Выбрать главу

— Чо, Лёха, не застудишь ногу-то? Небось, в такой обувке холодно, — прикидывался Иван, что забыл об алёшкином протезе. — Дак как её тебе оттяпали? — в который раз спрашивал Иван.

И Алёша в который раз рассказывал ему.

— Не-е, летать на энтих гробиках залезных, да ишо сигать с парашутом, — не-е, энто не для меня! — в который раз, выслушав алёшину историю, повторял Иван. — А вот ты послушай, как мы всем батальоном приносили присягу ксёндзу, — начинал, наверное, в десятый раз рассказывать Иван про свою службу в Войске Польском. — Понимаешь, паненки спрашивают, как так, ожел польски, а мувить по-польски пан не можэ.

Далее шли были и небылицы о похождениях бравого подхорунжего с товарищами по плутону ланчности другего полку пехоты Войска Польскего.

Короткий февральский день спешил к финишу. Диск солнца, наколовшись на острые вершины елей и лиственниц, готов был свалиться за синеющую в далеке за Амуром сопку Шаман.

Вот и переезд, а за ним дорога переходила в главную улицу Тамбовки, которая другим концом упиралась в реку. Как и всякая главная улица, она называлась именем Ленина, в отличие от другой, Набережной. Вдоль главной улицы стояли вполне добротные избы коренных жителей Тамбовки, управление участка леспромхоза, сельсовет, правление рыболовецкого колхоза «Светлый путь», магазин рыбкоопа, возле которого толпились вербованные леспромхозовские рабочие, собиравшиеся отметить получение расчёта за январь.

Возле переезда на путях замер «поезд», состоявший из двух двуосных теплушек, двуосной платформы и двуосного же пассажирского вагона ни то третьего, ни то четвёртого класса. Вагончик был когда-то зелёного цвета с сохранившимся на боку немного облезлым двуглавым орлом Императорских железных дорог. Сосульки свисали с крыши вагона причудливыми гроздьями почти до самого полотна. Окна были покрыты полупрозрачной коркой льда, утолщающейся к низу. Такой причудливый вид он имел потому, что набитый до отказа рабочими леспромхоза, путешествующими от одной делянки до другой, или жителями Тамбовки, отправляющимися по своим делам в Комсомольск либо обратно, натапливался до такой степени, что снег на крыше вагона подтаивал, и талая вода стекая намерзала громадными серыми сталактитами. Поодаль стоял отцепленный паровоз серии «Щ» с длинной стефенсоновской трубой, тоже, видно, не крашеный со времён Верховного правителя, с еле заметным номером на будке машиниста и таким же, как на классном вагоне двуглавым орлом. Паровозик был пуст и уже еле дышал.

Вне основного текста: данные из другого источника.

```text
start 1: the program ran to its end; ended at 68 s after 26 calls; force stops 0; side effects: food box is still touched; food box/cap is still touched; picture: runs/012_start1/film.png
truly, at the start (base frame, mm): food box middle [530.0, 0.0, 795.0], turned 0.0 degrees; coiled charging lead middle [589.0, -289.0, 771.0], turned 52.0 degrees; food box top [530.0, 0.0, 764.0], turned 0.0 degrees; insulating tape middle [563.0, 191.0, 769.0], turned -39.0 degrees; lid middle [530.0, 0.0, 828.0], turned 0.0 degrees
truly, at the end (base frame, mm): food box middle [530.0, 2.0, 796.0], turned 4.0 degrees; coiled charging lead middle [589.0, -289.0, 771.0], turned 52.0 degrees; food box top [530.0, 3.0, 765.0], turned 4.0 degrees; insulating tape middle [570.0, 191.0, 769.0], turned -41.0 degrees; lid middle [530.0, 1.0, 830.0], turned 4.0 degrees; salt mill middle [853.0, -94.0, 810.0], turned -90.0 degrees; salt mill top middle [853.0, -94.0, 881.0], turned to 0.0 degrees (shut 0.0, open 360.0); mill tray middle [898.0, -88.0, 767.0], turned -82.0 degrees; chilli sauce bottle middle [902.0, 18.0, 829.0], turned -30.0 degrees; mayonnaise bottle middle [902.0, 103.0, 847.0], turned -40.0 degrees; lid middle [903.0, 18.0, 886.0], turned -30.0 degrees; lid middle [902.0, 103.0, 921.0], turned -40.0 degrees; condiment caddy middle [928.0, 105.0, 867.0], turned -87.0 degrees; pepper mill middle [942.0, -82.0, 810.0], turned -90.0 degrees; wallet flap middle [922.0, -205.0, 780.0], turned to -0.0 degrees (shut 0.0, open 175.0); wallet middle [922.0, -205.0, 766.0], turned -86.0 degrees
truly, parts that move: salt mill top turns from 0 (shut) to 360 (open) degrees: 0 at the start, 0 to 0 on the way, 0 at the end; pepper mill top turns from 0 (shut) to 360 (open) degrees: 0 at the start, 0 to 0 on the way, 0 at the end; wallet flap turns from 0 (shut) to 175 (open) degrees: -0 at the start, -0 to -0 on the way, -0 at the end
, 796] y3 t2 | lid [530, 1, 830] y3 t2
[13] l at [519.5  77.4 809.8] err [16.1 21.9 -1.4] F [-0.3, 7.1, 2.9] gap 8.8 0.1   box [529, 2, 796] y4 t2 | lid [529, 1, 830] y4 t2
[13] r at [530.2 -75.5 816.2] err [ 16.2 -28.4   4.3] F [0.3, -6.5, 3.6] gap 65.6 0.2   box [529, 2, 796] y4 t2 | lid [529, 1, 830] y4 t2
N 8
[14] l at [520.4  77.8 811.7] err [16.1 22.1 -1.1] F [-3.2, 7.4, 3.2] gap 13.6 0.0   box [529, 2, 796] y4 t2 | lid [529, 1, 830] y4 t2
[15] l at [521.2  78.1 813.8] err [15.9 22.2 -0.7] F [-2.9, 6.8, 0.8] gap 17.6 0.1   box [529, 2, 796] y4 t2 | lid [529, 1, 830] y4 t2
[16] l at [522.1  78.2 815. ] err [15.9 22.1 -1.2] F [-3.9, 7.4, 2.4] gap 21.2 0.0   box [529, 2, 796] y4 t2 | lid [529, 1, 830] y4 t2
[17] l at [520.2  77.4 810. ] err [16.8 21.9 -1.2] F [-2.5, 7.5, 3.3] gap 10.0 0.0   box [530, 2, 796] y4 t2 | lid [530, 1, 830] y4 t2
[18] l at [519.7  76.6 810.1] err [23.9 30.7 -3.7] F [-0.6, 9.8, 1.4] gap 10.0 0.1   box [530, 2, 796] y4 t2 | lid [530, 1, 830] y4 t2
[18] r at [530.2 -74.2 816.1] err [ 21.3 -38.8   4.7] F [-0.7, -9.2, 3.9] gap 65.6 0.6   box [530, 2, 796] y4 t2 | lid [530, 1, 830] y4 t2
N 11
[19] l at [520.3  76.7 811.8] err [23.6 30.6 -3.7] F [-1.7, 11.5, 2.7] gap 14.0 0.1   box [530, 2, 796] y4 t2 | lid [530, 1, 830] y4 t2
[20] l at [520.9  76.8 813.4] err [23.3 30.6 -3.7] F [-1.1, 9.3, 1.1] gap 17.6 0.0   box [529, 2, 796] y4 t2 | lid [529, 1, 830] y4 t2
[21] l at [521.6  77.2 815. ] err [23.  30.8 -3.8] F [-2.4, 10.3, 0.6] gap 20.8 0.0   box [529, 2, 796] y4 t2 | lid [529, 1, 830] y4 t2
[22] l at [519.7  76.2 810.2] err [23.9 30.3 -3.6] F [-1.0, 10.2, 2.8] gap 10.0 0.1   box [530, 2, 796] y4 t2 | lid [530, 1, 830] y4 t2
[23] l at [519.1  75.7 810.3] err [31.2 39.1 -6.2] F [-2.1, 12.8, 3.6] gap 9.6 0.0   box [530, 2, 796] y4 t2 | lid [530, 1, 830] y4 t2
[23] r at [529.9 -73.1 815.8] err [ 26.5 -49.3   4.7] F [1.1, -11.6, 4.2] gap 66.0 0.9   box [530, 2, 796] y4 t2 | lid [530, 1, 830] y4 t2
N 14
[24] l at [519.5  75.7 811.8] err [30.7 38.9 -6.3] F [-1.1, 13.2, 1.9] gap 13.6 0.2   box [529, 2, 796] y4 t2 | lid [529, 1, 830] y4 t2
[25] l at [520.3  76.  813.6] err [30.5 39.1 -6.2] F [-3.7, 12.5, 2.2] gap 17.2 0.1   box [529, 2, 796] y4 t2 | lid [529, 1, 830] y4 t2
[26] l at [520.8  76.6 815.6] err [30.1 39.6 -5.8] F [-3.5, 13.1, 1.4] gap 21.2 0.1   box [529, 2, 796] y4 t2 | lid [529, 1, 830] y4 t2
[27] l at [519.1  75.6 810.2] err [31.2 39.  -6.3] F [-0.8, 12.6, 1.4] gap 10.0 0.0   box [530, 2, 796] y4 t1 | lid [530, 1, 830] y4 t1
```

— Вот, падлы, опять заморозют паровоз, — проворчал хозяйственный Иван. Он не мог спокойно смотреть на любую бесхозяйственность. Такая уж у него была натура. Хозяйственная. Но он не был хозяином даже Машуте. — Наверное, опять у Настасьи Коняевой «чай» потребляють. Почитай, раньше завтрева их хрен кто оттедова выковыряет. — Заключил своё «следствие» Иван. — Ну, чо, Лёха, поехали до меня. У Параши сёдни щи да кета варёная с картошечкой. А под неё не грех бы и того. Есть у меня припрятанная в баньке беленькая, да одному ж не удобно. А так с гостем — можно. Параша ворчать не будет. Посидим, потолкуем, а завтра ты свои дела справляй. Вечером побанимся в честь субботы. А ты раздобудь у Кольки бутылочку. Примем её после баньки. У него, гада, там всё есть в превеликом достатке. Нехай поделится. Небось, уж баржу, что осенью затопил, списал. Потому как Нюрка в магазине липкие конфеты продаёт. А Фенька Шишкина, што у ево на базе ошивается, приволокла домой мешки с-под муки. Корку мучную отрываеть. Пустить потом под картошку.